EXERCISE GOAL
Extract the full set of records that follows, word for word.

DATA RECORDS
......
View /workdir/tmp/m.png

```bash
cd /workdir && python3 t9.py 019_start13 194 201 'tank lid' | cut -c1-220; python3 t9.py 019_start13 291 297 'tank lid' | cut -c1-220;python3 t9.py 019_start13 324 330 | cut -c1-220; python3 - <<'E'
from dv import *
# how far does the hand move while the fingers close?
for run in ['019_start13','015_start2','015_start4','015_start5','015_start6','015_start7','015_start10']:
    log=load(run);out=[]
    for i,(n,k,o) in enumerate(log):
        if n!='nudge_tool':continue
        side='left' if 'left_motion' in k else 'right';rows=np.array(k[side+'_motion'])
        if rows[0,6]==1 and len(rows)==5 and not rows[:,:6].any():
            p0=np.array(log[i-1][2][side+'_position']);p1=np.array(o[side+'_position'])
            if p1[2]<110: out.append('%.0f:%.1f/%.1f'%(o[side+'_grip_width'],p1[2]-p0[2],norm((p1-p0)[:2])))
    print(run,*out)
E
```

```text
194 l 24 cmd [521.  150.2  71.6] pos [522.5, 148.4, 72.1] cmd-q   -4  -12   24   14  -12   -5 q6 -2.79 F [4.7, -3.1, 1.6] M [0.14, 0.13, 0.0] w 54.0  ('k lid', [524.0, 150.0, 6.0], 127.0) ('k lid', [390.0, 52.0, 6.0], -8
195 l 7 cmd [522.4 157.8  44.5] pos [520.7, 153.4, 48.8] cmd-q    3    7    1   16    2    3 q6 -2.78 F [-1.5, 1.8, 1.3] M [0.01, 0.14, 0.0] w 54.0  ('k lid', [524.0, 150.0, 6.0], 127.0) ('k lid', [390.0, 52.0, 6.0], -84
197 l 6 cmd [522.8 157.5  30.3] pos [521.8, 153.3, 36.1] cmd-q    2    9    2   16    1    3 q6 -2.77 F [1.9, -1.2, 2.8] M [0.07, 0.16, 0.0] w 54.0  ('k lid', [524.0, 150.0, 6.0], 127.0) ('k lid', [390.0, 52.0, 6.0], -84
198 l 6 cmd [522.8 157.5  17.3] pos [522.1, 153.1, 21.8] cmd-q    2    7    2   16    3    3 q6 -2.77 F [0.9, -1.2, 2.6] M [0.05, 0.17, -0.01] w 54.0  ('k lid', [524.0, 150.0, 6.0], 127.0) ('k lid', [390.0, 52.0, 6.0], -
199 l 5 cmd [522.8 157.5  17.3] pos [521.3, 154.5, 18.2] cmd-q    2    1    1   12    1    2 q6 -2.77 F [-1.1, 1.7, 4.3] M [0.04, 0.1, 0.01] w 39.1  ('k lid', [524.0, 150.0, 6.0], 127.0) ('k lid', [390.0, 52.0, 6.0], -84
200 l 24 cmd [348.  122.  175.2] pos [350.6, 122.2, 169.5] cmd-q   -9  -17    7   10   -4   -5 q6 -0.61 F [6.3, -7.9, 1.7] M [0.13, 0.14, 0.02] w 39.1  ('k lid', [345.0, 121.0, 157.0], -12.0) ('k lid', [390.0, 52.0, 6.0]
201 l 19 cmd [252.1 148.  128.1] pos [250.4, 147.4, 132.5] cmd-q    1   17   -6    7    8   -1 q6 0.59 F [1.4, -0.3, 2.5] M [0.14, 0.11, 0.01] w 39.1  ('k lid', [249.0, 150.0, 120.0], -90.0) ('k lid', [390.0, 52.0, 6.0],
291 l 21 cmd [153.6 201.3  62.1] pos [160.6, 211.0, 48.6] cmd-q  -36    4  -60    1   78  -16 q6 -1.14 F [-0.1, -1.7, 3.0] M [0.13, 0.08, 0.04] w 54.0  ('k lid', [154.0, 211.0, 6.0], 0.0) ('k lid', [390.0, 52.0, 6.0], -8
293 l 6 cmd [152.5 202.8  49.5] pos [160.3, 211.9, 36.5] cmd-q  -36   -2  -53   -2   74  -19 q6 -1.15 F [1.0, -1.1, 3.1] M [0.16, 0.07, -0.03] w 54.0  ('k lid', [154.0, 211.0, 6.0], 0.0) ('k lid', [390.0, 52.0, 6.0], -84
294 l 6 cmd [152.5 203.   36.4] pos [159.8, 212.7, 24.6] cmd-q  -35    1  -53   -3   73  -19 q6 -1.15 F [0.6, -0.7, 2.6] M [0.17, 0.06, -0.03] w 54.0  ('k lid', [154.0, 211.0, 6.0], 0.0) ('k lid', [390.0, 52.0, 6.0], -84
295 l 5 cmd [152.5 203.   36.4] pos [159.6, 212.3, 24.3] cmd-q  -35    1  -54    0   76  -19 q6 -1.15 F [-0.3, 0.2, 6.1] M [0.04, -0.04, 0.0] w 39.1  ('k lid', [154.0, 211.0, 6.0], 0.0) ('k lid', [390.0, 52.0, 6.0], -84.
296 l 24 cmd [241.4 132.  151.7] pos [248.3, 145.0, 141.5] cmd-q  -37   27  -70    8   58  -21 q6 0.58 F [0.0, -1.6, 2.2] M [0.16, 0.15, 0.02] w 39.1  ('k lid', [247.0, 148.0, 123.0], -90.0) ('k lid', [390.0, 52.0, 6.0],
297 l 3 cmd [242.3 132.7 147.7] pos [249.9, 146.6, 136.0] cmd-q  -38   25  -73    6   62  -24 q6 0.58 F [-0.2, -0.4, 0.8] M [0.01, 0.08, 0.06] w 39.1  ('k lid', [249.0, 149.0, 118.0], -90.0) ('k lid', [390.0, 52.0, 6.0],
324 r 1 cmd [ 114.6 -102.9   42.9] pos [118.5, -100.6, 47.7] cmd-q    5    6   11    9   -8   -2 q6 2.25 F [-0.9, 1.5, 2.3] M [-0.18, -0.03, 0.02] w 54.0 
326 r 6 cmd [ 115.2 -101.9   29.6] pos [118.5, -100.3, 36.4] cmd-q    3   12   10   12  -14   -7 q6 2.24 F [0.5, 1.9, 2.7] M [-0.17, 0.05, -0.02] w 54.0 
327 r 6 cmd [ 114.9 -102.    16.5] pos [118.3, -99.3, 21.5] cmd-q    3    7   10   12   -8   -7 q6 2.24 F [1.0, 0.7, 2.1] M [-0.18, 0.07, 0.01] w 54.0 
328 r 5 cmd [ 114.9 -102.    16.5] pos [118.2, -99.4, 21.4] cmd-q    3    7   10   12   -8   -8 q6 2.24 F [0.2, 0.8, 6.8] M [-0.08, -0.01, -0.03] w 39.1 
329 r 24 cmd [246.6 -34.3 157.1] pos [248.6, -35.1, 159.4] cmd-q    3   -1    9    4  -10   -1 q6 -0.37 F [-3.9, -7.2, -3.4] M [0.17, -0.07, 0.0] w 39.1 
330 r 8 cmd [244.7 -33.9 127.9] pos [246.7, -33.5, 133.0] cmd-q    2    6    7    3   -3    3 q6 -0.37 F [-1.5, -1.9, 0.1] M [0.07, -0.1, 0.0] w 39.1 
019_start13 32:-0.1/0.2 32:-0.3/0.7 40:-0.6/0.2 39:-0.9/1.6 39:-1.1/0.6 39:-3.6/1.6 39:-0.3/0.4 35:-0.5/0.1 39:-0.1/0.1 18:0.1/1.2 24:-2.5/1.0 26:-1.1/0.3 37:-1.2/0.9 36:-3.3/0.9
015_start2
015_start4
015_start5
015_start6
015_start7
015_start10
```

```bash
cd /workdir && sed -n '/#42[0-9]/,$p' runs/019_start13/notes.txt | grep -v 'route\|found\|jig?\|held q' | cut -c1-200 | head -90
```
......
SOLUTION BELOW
View /workdir/tmp/m.png

```bash
cd /workdir && python3 t9.py 019_start13 194 201 'tank lid' | cut -c1-220; python3 t9.py 019_start13 291 297 'tank lid' | cut -c1-220;python3 t9.py 019_start13 324 330 | cut -c1-220; python3 - <<'E'
from dv import *
# how far does the hand move while the fingers close?
for run in ['019_start13','015_start2','015_start4','015_start5','015_start6','015_start7','015_start10']:
    log=load(run);out=[]
    for i,(n,k,o) in enumerate(log):
        if n!='nudge_tool':continue
        side='left' if 'left_motion' in k else 'right';rows=np.array(k[side+'_motion'])
        if rows[0,6]==1 and len(rows)==5 and not rows[:,:6].any():
            p0=np.array(log[i-1][2][side+'_position']);p1=np.array(o[side+'_position'])
            if p1[2]<110: out.append('%.0f:%.1f/%.1f'%(o[side+'_grip_width'],p1[2]-p0[2],norm((p1-p0)[:2])))
    print(run,*out)
E
```

```text
194 l 24 cmd [521.  150.2  71.6] pos [522.5, 148.4, 72.1] cmd-q   -4  -12   24   14  -12   -5 q6 -2.79 F [4.7, -3.1, 1.6] M [0.14, 0.13, 0.0] w 54.0  ('k lid', [524.0, 150.0, 6.0], 127.0) ('k lid', [390.0, 52.0, 6.0], -8
195 l 7 cmd [522.4 157.8  44.5] pos [520.7, 153.4, 48.8] cmd-q    3    7    1   16    2    3 q6 -2.78 F [-1.5, 1.8, 1.3] M [0.01, 0.14, 0.0] w 54.0  ('k lid', [524.0, 150.0, 6.0], 127.0) ('k lid', [390.0, 52.0, 6.0], -84
197 l 6 cmd [522.8 157.5  30.3] pos [521.8, 153.3, 36.1] cmd-q    2    9    2   16    1    3 q6 -2.77 F [1.9, -1.2, 2.8] M [0.07, 0.16, 0.0] w 54.0  ('k lid', [524.0, 150.0, 6.0], 127.0) ('k lid', [390.0, 52.0, 6.0], -84
198 l 6 cmd [522.8 157.5  17.3] pos [522.1, 153.1, 21.8] cmd-q    2    7    2   16    3    3 q6 -2.77 F [0.9, -1.2, 2.6] M [0.05, 0.17, -0.01] w 54.0  ('k lid', [524.0, 150.0, 6.0], 127.0) ('k lid', [390.0, 52.0, 6.0], -
199 l 5 cmd [522.8 157.5  17.3] pos [521.3, 154.5, 18.2] cmd-q    2    1    1   12    1    2 q6 -2.77 F [-1.1, 1.7, 4.3] M [0.04, 0.1, 0.01] w 39.1  ('k lid', [524.0, 150.0, 6.0], 127.0) ('k lid', [390.0, 52.0, 6.0], -84
200 l 24 cmd [348.  122.  175.2] pos [350.6, 122.2, 169.5] cmd-q   -9  -17    7   10   -4   -5 q6 -0.61 F [6.3, -7.9, 1.7] M [0.13, 0.14, 0.02] w 39.1  ('k lid', [345.0, 121.0, 157.0], -12.0) ('k lid', [390.0, 52.0, 6.0]
201 l 19 cmd [252.1 148.  128.1] pos [250.4, 147.4, 132.5] cmd-q    1   17   -6    7    8   -1 q6 0.59 F [1.4, -0.3, 2.5] M [0.14, 0.11, 0.01] w 39.1  ('k lid', [249.0, 150.0, 120.0], -90.0) ('k lid', [390.0, 52.0, 6.0],
291 l 21 cmd [153.6 201.3  62.1] pos [160.6, 211.0, 48.6] cmd-q  -36    4  -60    1   78  -16 q6 -1.14 F [-0.1, -1.7, 3.0] M [0.13, 0.08, 0.04] w 54.0  ('k lid', [154.0, 211.0, 6.0], 0.0) ('k lid', [390.0, 52.0, 6.0], -8
293 l 6 cmd [152.5 202.8  49.5] pos [160.3, 211.9, 36.5] cmd-q  -36   -2  -53   -2   74  -19 q6 -1.15 F [1.0, -1.1, 3.1] M [0.16, 0.07, -0.03] w 54.0  ('k lid', [154.0, 211.0, 6.0], 0.0) ('k lid', [390.0, 52.0, 6.0], -84
294 l 6 cmd [152.5 203.   36.4] pos [159.8, 212.7, 24.6] cmd-q  -35    1  -53   -3   73  -19 q6 -1.15 F [0.6, -0.7, 2.6] M [0.17, 0.06, -0.03] w 54.0  ('k lid', [154.0, 211.0, 6.0], 0.0) ('k lid', [390.0, 52.0, 6.0], -84
295 l 5 cmd [152.5 203.   36.4] pos [159.6, 212.3, 24.3] cmd-q  -35    1  -54    0   76  -19 q6 -1.15 F [-0.3, 0.2, 6.1] M [0.04, -0.04, 0.0] w 39.1  ('k lid', [154.0, 211.0, 6.0], 0.0) ('k lid', [390.0, 52.0, 6.0], -84.
296 l 24 cmd [241.4 132.  151.7] pos [248.3, 145.0, 141.5] cmd-q  -37   27  -70    8   58  -21 q6 0.58 F [0.0, -1.6, 2.2] M [0.16, 0.15, 0.02] w 39.1  ('k lid', [247.0, 148.0, 123.0], -90.0) ('k lid', [390.0, 52.0, 6.0],
297 l 3 cmd [242.3 132.7 147.7] pos [249.9, 146.6, 136.0] cmd-q  -38   25  -73    6   62  -24 q6 0.58 F [-0.2, -0.4, 0.8] M [0.01, 0.08, 0.06] w 39.1  ('k lid', [249.0, 149.0, 118.0], -90.0) ('k lid', [390.0, 52.0, 6.0],
324 r 1 cmd [ 114.6 -102.9   42.9] pos [118.5, -100.6, 47.7] cmd-q    5    6   11    9   -8   -2 q6 2.25 F [-0.9, 1.5, 2.3] M [-0.18, -0.03, 0.02] w 54.0 
326 r 6 cmd [ 115.2 -101.9   29.6] pos [118.5, -100.3, 36.4] cmd-q    3   12   10   12  -14   -7 q6 2.24 F [0.5, 1.9, 2.7] M [-0.17, 0.05, -0.02] w 54.0 
327 r 6 cmd [ 114.9 -102.    16.5] pos [118.3, -99.3, 21.5] cmd-q    3    7   10   12   -8   -7 q6 2.24 F [1.0, 0.7, 2.1] M [-0.18, 0.07, 0.01] w 54.0 
328 r 5 cmd [ 114.9 -102.    16.5] pos [118.2, -99.4, 21.4] cmd-q    3    7   10   12   -8   -8 q6 2.24 F [0.2, 0.8, 6.8] M [-0.08, -0.01, -0.03] w 39.1 
329 r 24 cmd [246.6 -34.3 157.1] pos [248.6, -35.1, 159.4] cmd-q    3   -1    9    4  -10   -1 q6 -0.37 F [-3.9, -7.2, -3.4] M [0.17, -0.07, 0.0] w 39.1 
330 r 8 cmd [244.7 -33.9 127.9] pos [246.7, -33.5, 133.0] cmd-q    2    6    7    3   -3    3 q6 -0.37 F [-1.5, -1.9, 0.1] M [0.07, -0.1, 0.0] w 39.1 
019_start13 32:-0.1/0.2 32:-0.3/0.7 40:-0.6/0.2 39:-0.9/1.6 39:-1.1/0.6 39:-3.6/1.6 39:-0.3/0.4 35:-0.5/0.1 39:-0.1/0.1 18:0.1/1.2 24:-2.5/1.0 26:-1.1/0.3 37:-1.2/0.9 36:-3.3/0.9
015_start2
015_start4
015_start5
015_start6
015_start7
015_start10
```

```bash
cd /workdir && sed -n '/#42[0-9]/,$p' runs/019_start13/notes.txt | grep -v 'route\|found\|jig?\|held q' | cut -c1-200 | head -90
```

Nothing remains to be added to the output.